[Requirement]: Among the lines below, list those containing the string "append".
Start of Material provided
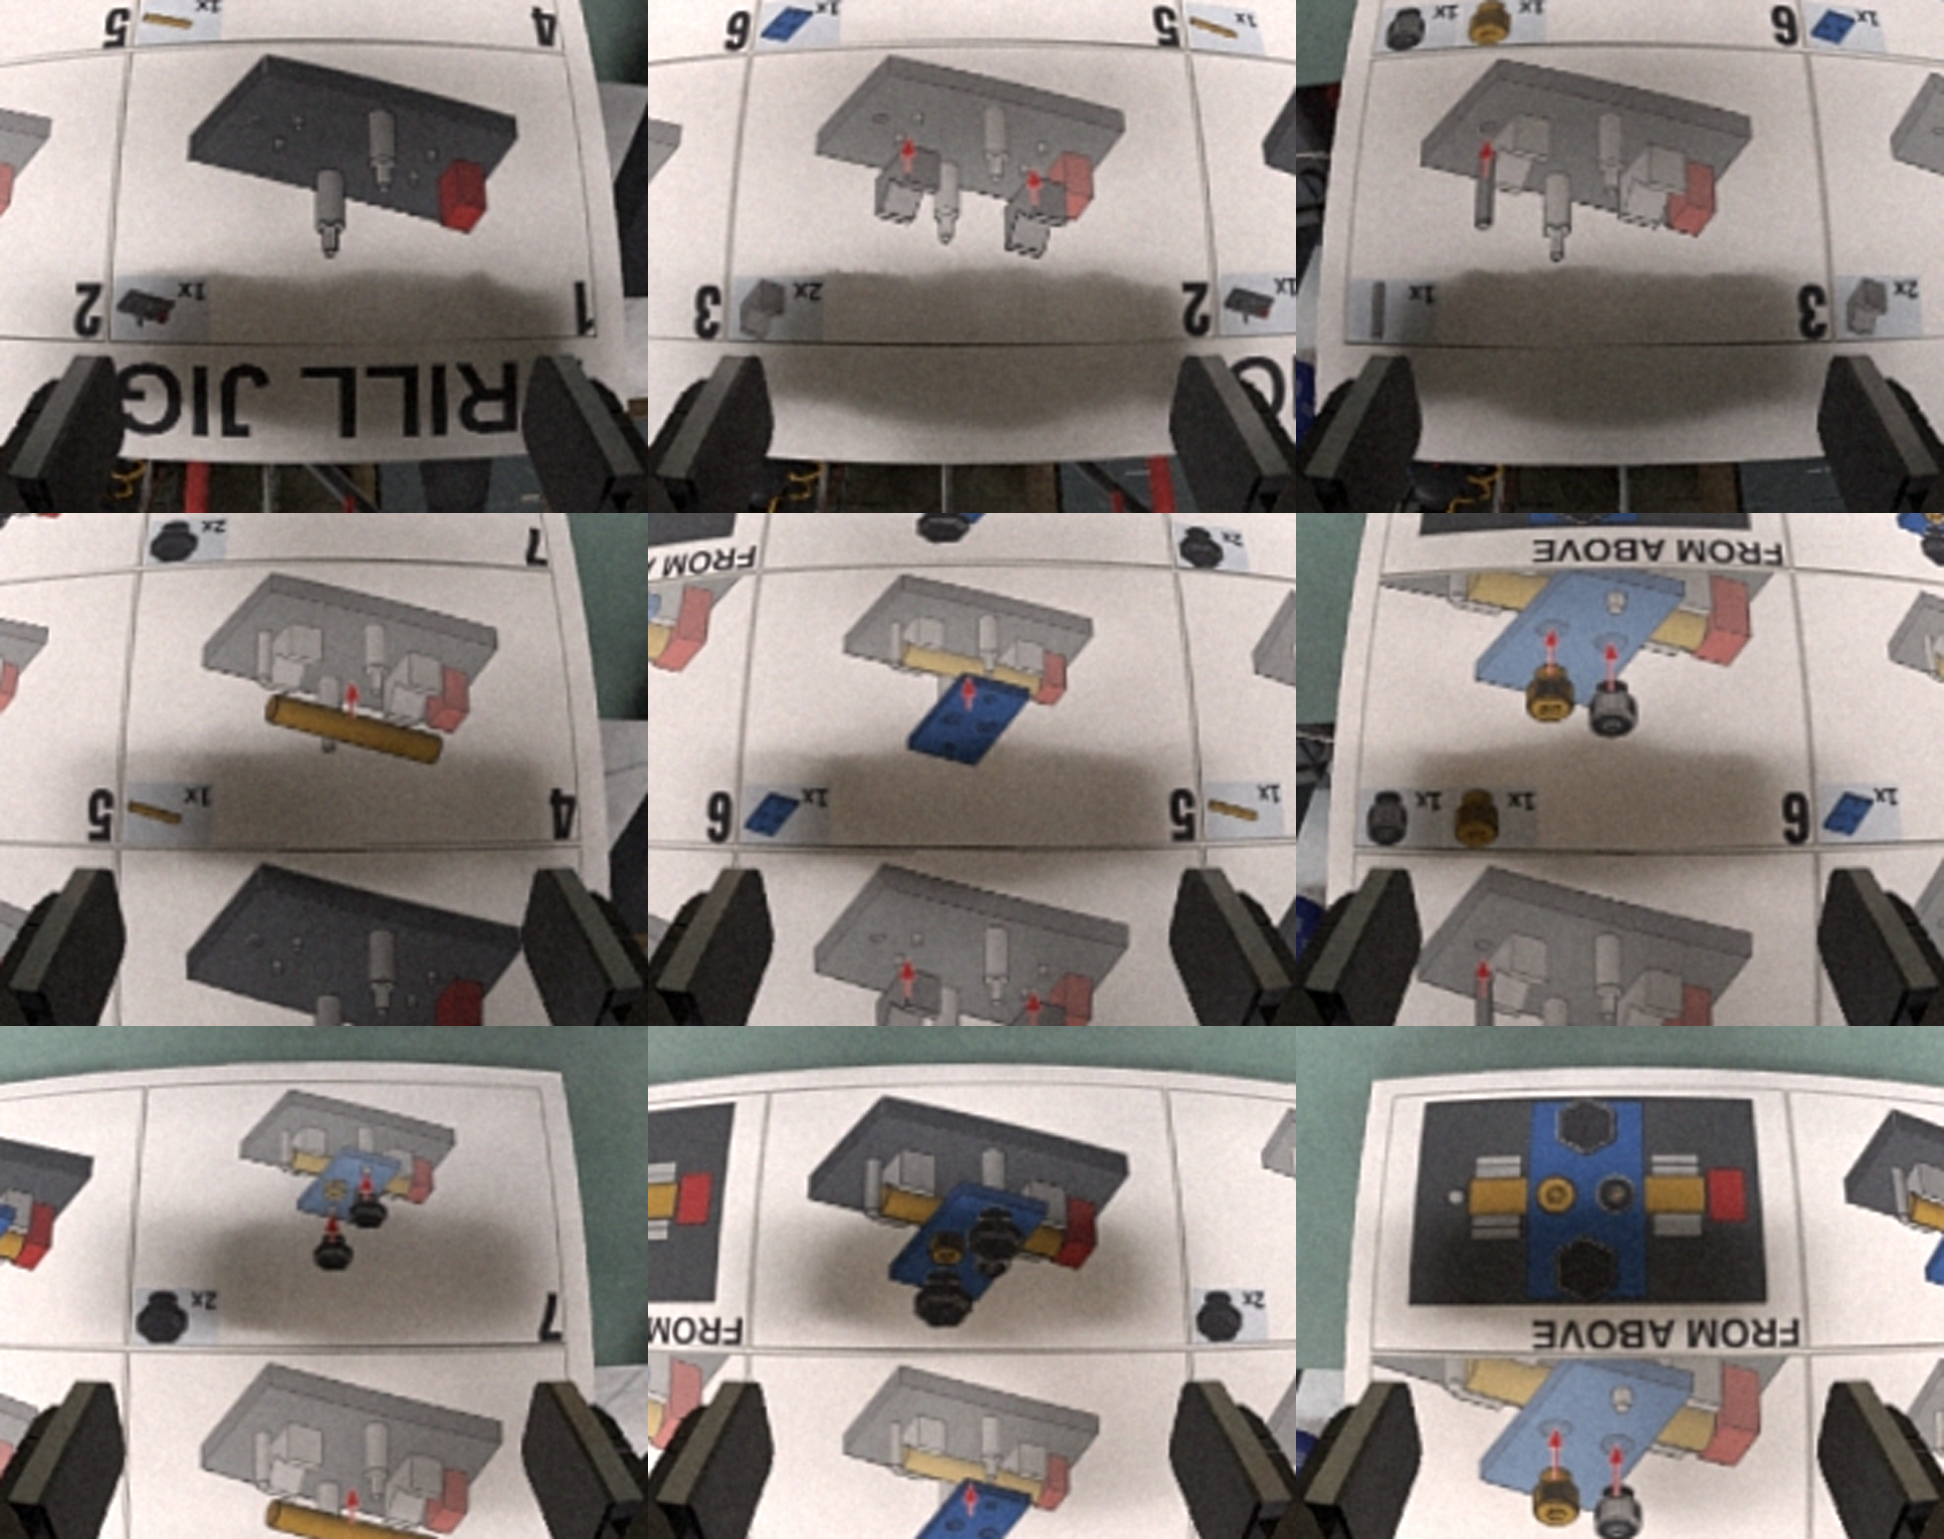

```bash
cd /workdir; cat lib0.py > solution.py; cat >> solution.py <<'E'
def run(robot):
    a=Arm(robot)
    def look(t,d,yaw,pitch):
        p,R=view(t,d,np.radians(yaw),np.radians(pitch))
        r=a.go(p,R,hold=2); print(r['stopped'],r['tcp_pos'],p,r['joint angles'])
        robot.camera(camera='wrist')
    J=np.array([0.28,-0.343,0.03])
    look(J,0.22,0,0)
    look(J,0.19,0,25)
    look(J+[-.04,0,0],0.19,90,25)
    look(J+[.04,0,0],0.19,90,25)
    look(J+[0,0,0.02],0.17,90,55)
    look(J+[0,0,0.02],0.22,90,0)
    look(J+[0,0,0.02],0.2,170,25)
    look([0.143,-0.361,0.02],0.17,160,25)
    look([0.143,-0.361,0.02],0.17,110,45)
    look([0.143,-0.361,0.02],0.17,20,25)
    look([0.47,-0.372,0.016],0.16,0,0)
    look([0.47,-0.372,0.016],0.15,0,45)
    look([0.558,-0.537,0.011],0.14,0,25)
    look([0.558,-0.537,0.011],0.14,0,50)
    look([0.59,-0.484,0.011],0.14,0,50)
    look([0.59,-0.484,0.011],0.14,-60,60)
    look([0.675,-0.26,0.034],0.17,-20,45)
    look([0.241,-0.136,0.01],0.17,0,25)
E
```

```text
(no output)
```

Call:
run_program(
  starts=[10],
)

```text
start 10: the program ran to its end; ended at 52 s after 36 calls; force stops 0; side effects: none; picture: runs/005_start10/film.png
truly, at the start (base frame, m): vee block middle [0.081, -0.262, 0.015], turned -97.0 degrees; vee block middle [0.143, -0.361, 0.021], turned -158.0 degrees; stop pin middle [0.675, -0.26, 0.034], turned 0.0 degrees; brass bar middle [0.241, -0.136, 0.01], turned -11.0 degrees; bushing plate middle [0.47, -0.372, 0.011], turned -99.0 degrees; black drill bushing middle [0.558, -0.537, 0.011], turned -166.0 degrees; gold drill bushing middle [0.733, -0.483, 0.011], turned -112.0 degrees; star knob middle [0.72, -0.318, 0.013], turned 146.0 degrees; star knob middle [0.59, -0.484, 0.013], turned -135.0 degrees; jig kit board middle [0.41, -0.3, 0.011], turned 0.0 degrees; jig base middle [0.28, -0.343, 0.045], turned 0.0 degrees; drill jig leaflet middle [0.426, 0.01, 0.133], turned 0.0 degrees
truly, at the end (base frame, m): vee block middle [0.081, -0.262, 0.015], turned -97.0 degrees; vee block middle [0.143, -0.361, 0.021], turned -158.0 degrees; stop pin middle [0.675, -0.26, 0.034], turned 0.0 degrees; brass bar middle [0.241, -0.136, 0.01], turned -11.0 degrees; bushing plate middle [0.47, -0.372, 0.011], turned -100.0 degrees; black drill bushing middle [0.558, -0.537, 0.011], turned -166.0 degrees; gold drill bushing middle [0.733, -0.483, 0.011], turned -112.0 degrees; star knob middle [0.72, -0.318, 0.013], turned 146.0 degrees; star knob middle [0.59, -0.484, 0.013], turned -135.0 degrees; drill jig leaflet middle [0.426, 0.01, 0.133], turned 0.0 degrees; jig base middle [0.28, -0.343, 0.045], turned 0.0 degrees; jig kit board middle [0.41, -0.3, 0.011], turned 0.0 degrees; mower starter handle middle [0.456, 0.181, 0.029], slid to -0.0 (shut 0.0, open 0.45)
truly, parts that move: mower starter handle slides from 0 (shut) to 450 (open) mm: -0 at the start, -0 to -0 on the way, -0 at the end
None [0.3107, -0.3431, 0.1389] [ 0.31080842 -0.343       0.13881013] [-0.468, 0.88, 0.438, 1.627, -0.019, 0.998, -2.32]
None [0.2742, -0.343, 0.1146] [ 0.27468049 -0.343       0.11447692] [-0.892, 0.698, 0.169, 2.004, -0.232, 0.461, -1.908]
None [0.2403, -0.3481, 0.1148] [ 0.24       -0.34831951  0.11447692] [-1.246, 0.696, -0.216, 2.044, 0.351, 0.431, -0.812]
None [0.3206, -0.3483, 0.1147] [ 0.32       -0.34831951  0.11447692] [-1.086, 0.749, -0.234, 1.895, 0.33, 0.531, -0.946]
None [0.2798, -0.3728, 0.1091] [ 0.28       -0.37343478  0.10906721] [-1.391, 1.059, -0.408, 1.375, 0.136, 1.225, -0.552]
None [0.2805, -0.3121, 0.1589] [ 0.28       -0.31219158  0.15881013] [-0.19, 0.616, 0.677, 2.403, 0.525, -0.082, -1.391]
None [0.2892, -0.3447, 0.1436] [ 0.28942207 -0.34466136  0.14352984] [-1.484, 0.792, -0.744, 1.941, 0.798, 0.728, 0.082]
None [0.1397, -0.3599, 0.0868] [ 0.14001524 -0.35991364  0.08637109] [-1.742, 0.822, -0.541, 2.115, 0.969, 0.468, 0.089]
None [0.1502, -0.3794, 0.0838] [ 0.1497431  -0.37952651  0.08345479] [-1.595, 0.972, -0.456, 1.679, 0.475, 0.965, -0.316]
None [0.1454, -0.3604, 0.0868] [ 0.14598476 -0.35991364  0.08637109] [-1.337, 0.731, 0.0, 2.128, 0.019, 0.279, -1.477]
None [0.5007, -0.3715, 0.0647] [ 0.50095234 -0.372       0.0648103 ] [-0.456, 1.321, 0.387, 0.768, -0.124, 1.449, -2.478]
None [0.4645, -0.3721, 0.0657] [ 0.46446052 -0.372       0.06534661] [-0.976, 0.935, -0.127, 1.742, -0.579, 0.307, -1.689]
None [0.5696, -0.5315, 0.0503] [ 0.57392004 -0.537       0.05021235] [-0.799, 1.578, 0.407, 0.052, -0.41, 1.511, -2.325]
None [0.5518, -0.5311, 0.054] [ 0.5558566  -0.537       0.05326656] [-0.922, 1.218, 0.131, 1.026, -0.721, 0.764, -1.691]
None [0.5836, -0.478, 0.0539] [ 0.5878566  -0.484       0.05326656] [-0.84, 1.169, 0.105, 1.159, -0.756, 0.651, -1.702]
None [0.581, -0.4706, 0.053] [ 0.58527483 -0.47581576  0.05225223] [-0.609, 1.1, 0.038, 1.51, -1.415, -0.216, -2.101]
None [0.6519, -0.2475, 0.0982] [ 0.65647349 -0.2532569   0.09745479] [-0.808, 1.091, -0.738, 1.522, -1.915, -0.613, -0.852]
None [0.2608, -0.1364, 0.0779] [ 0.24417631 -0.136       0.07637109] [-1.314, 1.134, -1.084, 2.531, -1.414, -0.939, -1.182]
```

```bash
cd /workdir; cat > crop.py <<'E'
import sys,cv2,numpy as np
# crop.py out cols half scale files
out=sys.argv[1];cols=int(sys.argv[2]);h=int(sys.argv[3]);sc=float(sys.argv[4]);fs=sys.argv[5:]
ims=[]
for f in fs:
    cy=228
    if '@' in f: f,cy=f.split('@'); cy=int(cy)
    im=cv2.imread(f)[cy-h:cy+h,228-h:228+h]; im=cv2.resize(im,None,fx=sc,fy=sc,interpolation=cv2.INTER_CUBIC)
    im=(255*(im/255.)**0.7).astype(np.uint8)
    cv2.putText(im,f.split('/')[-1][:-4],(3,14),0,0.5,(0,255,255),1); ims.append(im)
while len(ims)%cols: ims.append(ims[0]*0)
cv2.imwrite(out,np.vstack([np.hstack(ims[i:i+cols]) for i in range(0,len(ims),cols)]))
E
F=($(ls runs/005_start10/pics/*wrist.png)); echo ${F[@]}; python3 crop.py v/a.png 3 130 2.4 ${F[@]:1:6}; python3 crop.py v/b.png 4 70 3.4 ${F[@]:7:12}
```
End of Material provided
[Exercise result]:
    cv2.putText(im,f.split('/')[-1][:-4],(3,14),0,0.5,(0,255,255),1); ims.append(im)
while len(ims)%cols: ims.append(ims[0]*0)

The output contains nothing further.